Alternatively or in addition, prior to the generating, a sampling pattern is superimposed on pixels of the image file to obtain a sample image file in which a portion of the imaging pixels of the image file is changed into non-imaging pixels, and wherein the generating is based on the sampled image file. Thus, a sampling pattern may be added in the original image file before the resolution is lowered. Also in that case, a sampling pattern may be applied in some areas of the original image file and not in others. Further, the sampling pattern used in the original image file may be different from the sampling pattern used in the modified image file. Typically, because of the already lowered resolution, it will be preferred to use a rather dense sampling pattern such as a checkerboard pattern, in the modified image file, while a less dense sampling pattern could be used in the original image file.
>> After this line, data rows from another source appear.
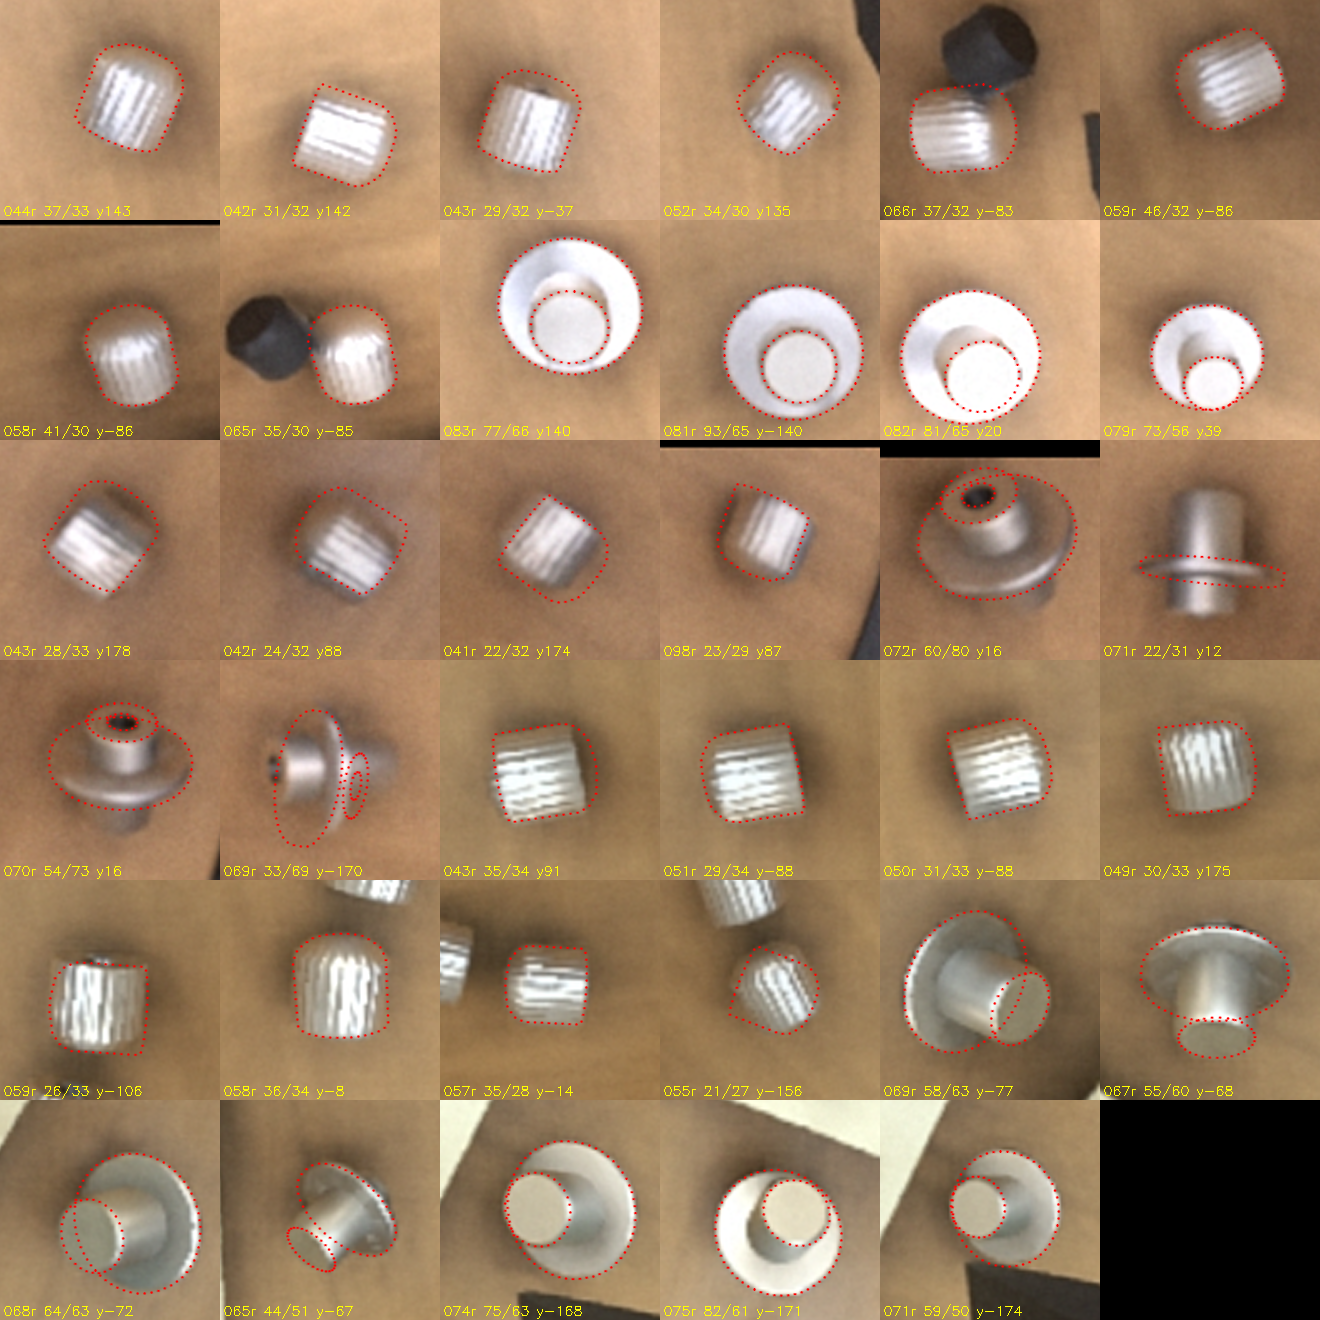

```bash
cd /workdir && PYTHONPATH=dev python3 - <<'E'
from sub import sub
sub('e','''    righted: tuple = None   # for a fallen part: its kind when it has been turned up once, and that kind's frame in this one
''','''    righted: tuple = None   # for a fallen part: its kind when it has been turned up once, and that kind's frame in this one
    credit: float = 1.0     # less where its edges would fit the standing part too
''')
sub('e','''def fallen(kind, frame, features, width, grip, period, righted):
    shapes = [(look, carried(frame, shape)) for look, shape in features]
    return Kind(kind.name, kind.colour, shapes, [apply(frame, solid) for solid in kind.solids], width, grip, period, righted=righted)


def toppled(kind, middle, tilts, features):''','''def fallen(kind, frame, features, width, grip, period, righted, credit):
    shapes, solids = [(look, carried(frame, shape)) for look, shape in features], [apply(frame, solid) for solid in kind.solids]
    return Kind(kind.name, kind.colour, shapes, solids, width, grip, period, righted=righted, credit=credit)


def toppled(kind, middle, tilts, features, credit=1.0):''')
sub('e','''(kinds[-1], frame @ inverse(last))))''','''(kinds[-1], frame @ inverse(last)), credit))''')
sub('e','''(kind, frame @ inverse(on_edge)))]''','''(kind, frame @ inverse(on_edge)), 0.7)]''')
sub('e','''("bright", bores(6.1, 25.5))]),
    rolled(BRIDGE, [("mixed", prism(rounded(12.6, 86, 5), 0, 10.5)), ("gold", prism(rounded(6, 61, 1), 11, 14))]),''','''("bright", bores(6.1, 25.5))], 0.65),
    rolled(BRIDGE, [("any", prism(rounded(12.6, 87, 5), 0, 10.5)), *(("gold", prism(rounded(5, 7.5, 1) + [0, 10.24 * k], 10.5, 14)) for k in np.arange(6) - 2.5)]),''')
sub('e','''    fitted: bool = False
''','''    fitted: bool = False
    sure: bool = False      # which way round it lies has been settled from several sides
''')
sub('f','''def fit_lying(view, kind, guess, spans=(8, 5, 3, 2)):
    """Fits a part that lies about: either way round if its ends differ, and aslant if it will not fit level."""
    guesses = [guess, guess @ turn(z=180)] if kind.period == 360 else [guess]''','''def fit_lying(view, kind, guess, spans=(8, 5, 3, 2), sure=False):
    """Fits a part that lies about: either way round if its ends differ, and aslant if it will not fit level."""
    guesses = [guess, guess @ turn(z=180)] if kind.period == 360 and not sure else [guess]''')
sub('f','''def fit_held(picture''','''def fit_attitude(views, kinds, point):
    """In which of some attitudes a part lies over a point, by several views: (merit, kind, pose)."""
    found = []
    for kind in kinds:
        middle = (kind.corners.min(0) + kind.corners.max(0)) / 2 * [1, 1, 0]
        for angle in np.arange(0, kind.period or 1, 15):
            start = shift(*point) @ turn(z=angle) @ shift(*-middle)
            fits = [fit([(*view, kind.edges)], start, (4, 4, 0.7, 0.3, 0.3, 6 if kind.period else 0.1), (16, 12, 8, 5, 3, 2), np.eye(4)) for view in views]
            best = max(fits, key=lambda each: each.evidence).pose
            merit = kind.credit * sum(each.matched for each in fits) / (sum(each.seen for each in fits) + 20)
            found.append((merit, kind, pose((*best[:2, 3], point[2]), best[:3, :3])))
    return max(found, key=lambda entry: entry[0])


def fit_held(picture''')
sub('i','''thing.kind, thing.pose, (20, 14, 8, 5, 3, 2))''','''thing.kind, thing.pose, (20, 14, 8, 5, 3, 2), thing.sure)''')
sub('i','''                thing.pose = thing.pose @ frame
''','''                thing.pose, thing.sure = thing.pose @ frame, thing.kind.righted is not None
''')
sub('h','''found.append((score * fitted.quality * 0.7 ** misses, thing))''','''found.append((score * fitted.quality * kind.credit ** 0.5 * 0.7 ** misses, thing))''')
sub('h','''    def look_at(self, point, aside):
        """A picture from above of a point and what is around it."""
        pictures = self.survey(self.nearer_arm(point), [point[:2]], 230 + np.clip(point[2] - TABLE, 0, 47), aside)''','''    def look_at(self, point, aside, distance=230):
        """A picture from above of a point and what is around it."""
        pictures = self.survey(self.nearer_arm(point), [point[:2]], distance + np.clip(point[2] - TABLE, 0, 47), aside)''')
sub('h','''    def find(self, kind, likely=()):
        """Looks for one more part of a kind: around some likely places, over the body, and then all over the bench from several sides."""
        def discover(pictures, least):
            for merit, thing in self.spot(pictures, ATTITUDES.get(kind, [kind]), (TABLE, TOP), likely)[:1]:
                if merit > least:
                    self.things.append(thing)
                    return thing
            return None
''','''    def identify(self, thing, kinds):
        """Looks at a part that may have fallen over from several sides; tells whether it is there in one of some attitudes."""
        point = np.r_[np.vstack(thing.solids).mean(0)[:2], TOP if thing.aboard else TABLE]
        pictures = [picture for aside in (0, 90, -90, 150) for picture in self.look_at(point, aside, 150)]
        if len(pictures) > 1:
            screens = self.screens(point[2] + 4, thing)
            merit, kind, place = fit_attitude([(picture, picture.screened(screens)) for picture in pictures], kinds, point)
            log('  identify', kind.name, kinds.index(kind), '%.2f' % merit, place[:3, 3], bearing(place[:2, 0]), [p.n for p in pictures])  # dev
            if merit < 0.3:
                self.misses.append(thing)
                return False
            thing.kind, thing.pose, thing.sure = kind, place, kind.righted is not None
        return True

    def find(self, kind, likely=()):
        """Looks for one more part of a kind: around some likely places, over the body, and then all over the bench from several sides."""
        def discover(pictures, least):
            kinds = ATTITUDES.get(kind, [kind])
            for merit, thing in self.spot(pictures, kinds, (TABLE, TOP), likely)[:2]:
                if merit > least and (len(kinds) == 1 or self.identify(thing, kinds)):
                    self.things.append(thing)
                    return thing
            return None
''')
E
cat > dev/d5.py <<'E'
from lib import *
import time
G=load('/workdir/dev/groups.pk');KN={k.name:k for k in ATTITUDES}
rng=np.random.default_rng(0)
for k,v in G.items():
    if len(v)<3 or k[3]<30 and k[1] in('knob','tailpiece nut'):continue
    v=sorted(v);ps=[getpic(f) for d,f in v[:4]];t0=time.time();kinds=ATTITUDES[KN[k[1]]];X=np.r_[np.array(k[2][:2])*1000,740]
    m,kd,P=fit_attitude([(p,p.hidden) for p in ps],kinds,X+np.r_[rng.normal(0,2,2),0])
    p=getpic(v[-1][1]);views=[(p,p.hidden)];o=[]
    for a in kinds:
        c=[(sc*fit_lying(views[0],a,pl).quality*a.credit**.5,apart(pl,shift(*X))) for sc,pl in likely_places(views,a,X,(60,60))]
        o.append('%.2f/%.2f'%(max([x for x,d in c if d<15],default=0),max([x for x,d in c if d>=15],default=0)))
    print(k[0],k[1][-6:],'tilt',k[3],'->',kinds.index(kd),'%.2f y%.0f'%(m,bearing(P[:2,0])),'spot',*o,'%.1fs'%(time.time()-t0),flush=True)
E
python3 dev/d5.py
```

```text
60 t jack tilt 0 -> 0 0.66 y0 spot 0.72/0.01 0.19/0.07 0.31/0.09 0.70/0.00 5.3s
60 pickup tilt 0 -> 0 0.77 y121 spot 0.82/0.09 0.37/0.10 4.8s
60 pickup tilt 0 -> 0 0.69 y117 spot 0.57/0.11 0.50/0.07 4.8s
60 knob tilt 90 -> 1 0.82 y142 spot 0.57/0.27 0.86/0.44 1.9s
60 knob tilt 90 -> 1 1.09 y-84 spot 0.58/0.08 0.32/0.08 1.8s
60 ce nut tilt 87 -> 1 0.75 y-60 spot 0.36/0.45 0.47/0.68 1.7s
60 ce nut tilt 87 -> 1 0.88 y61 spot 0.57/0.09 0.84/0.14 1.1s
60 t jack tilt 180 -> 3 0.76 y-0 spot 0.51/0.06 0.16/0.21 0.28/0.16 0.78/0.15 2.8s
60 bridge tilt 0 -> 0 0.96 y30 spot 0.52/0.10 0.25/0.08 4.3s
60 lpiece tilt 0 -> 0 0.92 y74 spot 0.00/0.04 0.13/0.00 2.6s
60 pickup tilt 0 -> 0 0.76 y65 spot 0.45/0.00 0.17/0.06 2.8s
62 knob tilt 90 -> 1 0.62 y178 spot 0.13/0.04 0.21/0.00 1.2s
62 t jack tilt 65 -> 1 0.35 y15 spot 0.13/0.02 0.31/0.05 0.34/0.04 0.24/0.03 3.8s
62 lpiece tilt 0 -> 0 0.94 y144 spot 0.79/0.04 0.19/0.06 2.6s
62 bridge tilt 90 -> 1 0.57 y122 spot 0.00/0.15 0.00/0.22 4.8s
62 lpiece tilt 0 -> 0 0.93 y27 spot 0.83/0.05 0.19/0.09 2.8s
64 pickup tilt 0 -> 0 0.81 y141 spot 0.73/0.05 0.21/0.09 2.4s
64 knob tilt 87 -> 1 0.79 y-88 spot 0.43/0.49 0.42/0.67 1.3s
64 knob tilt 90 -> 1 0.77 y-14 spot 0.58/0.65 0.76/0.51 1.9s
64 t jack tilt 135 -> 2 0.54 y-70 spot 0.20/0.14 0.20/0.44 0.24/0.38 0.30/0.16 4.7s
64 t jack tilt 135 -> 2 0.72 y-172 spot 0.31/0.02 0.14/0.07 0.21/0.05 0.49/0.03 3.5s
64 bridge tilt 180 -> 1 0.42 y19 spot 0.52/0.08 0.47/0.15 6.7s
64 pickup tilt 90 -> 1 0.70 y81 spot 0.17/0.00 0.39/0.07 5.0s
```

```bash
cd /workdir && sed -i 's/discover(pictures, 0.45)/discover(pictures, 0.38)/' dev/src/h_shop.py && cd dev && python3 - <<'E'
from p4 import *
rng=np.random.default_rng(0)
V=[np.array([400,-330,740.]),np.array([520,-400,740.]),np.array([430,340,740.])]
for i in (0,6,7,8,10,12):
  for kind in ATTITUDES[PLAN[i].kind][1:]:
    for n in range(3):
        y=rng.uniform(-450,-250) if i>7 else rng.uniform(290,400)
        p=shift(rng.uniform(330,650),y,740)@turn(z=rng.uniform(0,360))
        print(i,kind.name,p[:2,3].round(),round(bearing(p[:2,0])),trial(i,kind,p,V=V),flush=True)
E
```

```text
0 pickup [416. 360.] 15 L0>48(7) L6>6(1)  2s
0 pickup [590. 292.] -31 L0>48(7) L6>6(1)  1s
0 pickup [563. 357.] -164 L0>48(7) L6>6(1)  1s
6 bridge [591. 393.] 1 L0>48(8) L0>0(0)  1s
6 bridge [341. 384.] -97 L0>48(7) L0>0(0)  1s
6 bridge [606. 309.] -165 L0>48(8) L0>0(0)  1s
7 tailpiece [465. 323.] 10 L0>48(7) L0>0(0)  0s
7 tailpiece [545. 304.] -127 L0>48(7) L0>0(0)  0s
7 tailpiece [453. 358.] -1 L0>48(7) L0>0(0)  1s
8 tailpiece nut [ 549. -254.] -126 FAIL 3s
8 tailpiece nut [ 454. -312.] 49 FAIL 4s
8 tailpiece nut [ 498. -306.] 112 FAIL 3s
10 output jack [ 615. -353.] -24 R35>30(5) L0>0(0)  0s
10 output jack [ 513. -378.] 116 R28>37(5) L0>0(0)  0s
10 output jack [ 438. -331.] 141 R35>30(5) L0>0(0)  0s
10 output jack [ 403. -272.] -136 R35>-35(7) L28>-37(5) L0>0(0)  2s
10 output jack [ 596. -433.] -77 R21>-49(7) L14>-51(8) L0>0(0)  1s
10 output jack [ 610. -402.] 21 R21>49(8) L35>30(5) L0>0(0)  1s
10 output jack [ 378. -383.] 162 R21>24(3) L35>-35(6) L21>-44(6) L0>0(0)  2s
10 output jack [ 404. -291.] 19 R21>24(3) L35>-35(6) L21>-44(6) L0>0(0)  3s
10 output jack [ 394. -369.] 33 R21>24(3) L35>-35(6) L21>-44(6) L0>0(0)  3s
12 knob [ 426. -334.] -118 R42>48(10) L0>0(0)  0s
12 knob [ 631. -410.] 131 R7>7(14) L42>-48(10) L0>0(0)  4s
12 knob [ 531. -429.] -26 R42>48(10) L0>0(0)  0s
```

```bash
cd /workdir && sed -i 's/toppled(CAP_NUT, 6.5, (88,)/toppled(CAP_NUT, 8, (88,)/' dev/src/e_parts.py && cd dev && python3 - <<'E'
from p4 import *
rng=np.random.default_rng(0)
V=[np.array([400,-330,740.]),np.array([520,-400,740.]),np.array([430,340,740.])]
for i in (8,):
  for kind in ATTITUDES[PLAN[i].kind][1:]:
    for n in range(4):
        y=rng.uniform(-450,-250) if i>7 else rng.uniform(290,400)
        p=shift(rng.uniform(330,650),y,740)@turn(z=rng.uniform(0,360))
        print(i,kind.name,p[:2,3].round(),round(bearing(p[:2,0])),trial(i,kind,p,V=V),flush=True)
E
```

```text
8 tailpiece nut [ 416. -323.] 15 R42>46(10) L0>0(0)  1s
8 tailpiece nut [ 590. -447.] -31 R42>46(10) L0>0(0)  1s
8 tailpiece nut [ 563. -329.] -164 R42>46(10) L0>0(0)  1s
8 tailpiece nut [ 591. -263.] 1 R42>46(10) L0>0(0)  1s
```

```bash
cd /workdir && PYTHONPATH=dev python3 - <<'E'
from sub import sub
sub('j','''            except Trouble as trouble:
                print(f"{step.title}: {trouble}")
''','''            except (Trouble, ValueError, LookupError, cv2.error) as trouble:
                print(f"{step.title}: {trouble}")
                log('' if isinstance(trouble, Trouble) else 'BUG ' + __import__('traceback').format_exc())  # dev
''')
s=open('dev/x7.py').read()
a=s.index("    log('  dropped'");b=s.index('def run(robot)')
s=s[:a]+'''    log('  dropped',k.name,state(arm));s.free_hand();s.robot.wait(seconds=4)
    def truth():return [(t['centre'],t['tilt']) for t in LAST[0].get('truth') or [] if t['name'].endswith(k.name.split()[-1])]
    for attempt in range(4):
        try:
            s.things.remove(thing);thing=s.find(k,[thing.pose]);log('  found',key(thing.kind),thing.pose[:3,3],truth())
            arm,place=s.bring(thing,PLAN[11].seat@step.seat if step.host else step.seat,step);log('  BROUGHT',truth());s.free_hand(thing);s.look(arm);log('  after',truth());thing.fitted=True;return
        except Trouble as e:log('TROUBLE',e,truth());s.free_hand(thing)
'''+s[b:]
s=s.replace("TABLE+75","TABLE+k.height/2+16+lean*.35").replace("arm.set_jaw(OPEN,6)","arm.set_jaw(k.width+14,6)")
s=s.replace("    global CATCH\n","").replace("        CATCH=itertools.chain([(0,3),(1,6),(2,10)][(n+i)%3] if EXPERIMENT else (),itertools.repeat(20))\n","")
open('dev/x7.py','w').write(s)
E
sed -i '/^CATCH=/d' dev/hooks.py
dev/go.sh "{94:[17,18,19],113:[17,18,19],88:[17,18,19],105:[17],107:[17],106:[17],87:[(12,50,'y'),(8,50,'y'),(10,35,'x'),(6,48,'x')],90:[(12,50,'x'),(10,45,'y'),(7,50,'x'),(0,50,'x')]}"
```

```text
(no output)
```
Preferably, the sampling pattern is a repetition of a block in which one or more imaging pixels are combined with one or more non-imaging pixels. Alternating imaging pixels with non-imaging pixels across the whole block leads to a regular sampling i.e. a regular selection of the imaging pixels over the whole block. For example, the sampling pattern is any one of the following or a combination thereof: a single pixel pattern, such as a single pixel checkerboard pattern, a pattern for which each imaging pixel is surrounded by eight non-imaging pixels; a multiple pixel pattern, such as a multiple pixel checkerboard pattern where e.g. a cluster of four imaging pixels or four non-imaging pixels corresponds with a case of the checkerboard; a line pattern; a dash pattern (such as interrupted lines); a circle pattern, a grid pattern.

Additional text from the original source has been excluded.